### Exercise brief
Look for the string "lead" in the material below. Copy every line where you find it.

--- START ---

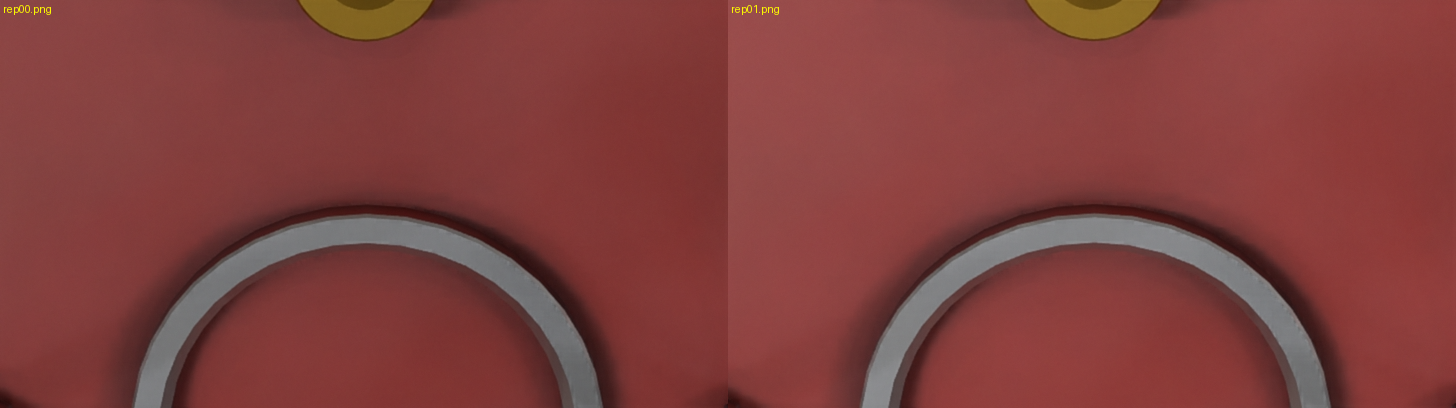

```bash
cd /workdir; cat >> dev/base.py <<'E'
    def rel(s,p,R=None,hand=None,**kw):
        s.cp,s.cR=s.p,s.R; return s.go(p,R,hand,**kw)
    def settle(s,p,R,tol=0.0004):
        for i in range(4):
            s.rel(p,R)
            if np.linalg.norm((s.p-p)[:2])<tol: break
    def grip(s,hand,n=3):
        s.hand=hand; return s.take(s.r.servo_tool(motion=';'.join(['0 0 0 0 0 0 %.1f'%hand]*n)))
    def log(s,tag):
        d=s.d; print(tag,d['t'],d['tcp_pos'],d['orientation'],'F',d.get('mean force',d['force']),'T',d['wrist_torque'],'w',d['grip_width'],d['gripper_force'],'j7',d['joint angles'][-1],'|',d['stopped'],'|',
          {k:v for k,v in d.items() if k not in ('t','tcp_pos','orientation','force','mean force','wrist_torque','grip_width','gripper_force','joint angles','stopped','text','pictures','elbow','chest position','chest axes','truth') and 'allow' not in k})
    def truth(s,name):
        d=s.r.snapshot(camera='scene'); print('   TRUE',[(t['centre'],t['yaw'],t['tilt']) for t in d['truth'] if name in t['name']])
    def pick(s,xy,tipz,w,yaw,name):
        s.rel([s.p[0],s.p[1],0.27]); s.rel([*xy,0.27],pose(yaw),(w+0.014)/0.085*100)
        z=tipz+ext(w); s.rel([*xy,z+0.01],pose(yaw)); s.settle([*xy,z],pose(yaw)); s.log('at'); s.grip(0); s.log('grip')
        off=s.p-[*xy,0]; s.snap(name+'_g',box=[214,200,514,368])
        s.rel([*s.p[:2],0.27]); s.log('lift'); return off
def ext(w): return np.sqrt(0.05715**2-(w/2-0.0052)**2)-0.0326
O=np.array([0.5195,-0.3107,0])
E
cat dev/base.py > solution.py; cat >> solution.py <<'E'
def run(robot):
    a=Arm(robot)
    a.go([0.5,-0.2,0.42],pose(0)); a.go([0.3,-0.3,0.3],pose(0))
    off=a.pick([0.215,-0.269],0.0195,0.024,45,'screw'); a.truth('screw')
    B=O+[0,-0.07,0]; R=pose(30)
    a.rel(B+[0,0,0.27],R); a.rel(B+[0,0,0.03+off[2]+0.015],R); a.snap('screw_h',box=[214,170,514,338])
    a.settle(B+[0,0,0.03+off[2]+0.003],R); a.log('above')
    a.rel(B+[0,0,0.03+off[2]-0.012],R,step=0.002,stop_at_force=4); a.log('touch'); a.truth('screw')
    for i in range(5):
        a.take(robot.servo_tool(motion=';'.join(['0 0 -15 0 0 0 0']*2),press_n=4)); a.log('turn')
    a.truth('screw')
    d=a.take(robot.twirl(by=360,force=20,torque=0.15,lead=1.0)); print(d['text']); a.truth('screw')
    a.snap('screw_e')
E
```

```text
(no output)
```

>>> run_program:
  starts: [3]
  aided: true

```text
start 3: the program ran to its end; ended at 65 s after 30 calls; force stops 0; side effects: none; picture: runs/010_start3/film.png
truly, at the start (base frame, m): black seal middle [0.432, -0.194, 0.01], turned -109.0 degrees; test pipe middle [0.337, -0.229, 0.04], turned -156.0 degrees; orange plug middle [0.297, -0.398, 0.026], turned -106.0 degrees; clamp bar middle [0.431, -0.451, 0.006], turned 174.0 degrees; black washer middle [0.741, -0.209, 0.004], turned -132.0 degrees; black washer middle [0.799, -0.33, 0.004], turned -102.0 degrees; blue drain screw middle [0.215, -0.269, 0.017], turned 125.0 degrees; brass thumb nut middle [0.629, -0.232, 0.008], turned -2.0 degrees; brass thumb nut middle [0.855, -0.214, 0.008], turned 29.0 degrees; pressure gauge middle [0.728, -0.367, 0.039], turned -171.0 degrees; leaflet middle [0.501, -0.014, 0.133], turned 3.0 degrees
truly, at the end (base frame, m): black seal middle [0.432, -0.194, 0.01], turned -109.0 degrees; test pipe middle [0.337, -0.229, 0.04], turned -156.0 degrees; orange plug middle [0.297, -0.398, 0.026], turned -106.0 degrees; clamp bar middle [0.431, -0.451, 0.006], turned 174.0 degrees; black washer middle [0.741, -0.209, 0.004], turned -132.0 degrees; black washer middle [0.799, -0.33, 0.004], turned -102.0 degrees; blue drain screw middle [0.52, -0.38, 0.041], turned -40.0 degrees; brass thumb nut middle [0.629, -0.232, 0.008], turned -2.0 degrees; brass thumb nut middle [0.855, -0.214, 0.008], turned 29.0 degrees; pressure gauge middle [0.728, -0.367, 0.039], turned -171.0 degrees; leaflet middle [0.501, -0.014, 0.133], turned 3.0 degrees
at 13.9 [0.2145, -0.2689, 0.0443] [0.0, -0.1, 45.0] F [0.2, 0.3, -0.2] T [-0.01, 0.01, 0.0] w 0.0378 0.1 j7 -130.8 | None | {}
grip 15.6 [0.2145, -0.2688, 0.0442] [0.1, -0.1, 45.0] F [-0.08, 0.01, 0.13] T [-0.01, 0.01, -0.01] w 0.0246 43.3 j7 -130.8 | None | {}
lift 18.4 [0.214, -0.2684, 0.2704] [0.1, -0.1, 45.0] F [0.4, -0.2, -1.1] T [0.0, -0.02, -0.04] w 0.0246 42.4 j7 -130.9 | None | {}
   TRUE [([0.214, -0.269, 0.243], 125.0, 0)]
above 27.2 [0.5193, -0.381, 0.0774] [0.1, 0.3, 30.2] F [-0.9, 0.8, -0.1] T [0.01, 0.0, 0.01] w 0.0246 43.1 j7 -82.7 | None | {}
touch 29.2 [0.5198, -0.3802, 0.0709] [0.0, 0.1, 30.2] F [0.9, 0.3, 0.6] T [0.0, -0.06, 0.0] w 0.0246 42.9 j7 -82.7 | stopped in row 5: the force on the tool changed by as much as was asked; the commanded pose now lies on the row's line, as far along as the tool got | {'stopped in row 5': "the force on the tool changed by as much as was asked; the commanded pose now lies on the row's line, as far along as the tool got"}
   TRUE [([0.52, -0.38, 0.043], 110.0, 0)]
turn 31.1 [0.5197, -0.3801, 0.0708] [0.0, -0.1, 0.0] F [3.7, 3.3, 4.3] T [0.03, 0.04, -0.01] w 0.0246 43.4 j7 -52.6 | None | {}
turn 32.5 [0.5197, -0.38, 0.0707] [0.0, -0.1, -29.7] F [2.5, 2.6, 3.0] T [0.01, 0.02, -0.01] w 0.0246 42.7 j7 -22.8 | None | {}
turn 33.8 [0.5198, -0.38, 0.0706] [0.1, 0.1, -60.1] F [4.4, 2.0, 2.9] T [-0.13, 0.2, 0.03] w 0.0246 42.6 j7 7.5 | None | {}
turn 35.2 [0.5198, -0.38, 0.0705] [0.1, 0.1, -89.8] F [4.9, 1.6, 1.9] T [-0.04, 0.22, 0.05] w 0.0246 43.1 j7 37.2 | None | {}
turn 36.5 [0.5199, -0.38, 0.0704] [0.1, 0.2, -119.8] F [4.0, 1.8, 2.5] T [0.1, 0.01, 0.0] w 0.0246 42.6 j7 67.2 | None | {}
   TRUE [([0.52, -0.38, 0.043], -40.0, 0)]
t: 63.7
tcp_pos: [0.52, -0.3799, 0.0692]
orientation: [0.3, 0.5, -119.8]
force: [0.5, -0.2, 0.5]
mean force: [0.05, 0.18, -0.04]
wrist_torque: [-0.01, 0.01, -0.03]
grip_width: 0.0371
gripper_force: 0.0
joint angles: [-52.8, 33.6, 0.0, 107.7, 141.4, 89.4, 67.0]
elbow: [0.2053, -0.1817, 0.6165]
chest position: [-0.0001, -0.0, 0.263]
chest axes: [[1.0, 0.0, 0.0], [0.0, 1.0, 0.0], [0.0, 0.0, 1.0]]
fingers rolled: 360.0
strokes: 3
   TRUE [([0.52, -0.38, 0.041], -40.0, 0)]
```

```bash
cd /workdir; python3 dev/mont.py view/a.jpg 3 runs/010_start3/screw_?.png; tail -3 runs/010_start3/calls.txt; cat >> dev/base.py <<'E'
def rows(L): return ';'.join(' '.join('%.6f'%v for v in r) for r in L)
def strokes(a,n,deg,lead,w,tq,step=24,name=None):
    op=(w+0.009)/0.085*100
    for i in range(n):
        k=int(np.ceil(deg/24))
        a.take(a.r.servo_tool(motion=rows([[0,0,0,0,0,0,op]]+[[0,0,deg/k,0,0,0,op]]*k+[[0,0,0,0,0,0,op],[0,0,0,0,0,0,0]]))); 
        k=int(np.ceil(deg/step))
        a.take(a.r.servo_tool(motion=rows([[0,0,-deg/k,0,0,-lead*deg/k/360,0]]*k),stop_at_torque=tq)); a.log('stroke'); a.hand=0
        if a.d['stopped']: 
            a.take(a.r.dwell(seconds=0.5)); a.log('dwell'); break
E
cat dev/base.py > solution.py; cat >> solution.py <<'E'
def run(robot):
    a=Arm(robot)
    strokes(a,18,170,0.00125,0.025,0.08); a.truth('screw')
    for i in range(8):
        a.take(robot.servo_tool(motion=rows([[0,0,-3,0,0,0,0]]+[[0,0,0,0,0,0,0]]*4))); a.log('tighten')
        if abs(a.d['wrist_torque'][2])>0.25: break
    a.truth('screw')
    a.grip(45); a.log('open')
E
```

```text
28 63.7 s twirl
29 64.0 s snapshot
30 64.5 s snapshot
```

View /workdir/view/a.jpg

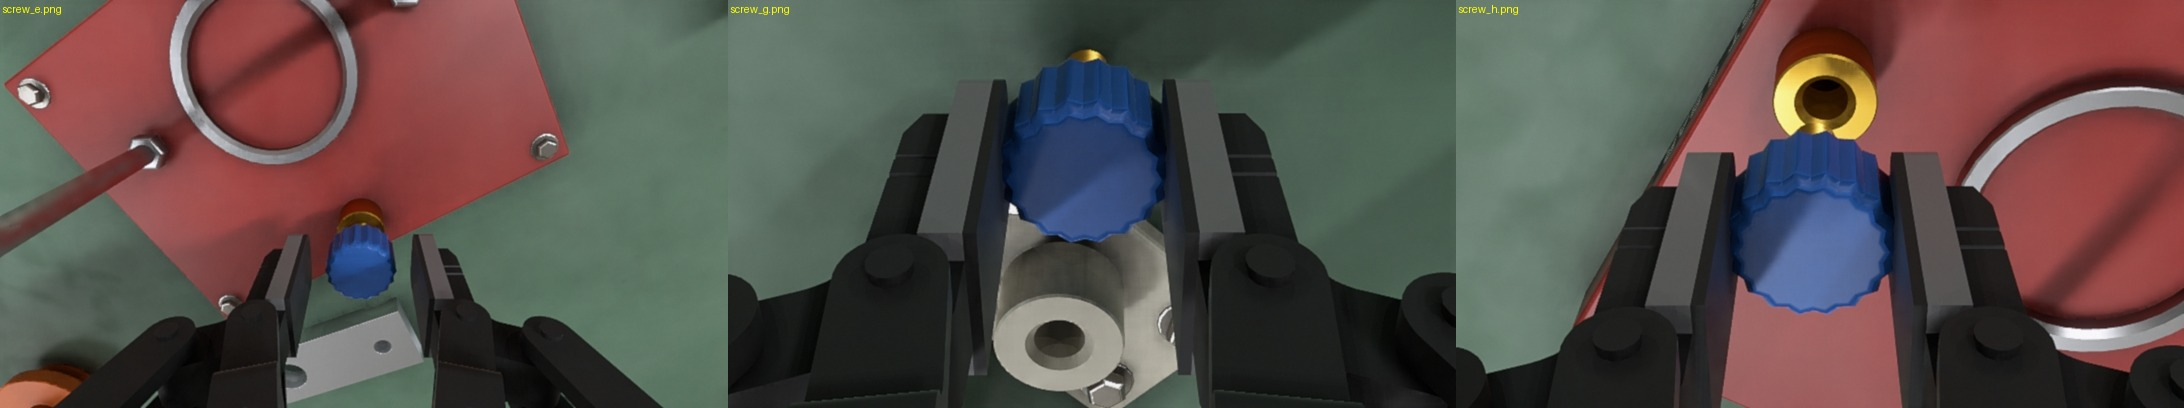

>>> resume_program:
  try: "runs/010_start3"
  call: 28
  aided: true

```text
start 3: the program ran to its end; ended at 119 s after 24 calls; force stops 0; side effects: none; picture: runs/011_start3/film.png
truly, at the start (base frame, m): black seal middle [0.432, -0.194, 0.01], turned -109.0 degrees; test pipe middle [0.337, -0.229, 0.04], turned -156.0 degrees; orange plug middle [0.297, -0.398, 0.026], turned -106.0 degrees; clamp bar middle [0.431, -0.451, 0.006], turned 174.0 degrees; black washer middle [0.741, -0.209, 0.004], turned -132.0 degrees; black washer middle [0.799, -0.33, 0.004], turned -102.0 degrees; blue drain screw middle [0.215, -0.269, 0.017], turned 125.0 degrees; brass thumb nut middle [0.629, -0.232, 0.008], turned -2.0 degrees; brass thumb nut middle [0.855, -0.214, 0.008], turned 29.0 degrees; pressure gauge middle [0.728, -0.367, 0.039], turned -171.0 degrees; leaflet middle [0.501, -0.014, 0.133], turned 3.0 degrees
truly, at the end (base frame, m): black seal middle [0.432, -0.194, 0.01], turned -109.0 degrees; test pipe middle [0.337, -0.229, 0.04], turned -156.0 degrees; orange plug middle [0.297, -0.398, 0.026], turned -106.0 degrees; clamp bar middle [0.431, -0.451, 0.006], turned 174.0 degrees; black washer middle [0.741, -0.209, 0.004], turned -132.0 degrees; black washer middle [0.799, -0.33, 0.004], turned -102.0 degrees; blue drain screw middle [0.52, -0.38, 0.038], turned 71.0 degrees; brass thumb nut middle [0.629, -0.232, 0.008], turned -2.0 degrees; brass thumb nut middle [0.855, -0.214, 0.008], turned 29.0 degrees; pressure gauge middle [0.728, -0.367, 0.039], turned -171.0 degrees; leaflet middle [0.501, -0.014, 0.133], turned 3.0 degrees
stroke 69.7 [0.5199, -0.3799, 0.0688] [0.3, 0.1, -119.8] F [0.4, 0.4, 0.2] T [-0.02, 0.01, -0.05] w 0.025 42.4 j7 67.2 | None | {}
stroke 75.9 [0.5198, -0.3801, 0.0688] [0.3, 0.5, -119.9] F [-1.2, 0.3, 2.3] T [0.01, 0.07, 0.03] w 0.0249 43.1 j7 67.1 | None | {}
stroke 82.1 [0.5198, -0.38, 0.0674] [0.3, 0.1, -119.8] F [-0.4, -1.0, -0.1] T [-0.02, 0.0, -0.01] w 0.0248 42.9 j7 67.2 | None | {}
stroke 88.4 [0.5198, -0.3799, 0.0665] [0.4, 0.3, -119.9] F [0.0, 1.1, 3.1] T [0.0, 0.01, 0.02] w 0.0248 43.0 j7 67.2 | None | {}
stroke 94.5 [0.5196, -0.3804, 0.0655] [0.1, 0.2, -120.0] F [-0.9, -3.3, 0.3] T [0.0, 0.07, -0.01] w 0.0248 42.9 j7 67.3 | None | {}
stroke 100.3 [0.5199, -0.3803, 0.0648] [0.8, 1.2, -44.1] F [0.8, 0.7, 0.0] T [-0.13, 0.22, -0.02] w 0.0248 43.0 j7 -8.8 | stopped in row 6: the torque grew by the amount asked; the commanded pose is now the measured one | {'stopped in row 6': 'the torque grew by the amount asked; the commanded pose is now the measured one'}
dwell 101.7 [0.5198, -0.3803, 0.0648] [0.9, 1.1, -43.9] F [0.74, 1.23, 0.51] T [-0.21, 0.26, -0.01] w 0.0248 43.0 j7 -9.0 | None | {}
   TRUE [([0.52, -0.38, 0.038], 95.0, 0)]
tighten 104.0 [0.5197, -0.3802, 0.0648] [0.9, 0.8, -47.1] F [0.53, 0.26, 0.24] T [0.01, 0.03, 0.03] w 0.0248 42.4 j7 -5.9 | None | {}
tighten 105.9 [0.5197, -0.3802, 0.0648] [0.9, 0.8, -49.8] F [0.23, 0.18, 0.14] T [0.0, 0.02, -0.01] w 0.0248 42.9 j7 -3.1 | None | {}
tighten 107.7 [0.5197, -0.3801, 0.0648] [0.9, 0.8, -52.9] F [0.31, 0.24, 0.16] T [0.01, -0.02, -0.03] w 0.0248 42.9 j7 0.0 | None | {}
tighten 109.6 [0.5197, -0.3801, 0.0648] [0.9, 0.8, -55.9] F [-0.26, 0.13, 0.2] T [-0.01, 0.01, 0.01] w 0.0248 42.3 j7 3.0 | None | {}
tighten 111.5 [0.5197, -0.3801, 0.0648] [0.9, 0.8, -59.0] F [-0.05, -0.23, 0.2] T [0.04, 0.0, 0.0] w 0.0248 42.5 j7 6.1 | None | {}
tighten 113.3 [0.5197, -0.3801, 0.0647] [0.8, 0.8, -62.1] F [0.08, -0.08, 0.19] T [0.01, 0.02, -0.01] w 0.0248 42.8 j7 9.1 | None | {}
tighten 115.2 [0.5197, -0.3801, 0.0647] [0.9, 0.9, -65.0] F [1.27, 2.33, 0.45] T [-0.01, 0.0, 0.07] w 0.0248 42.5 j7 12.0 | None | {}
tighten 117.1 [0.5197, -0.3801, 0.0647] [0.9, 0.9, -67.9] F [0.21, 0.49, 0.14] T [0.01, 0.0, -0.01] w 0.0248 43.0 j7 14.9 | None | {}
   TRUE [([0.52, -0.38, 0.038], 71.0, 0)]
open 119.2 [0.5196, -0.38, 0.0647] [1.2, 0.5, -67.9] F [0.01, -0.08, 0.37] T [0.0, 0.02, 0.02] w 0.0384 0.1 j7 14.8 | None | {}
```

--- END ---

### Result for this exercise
    d=a.take(robot.twirl(by=360,force=20,torque=0.15,lead=1.0)); print(d['text']); a.truth('screw')
def strokes(a,n,deg,lead,w,tq,step=24,name=None):
        a.take(a.r.servo_tool(motion=rows([[0,0,-deg/k,0,0,-lead*deg/k/360,0]]*k),stop_at_torque=tq)); a.log('stroke'); a.hand=0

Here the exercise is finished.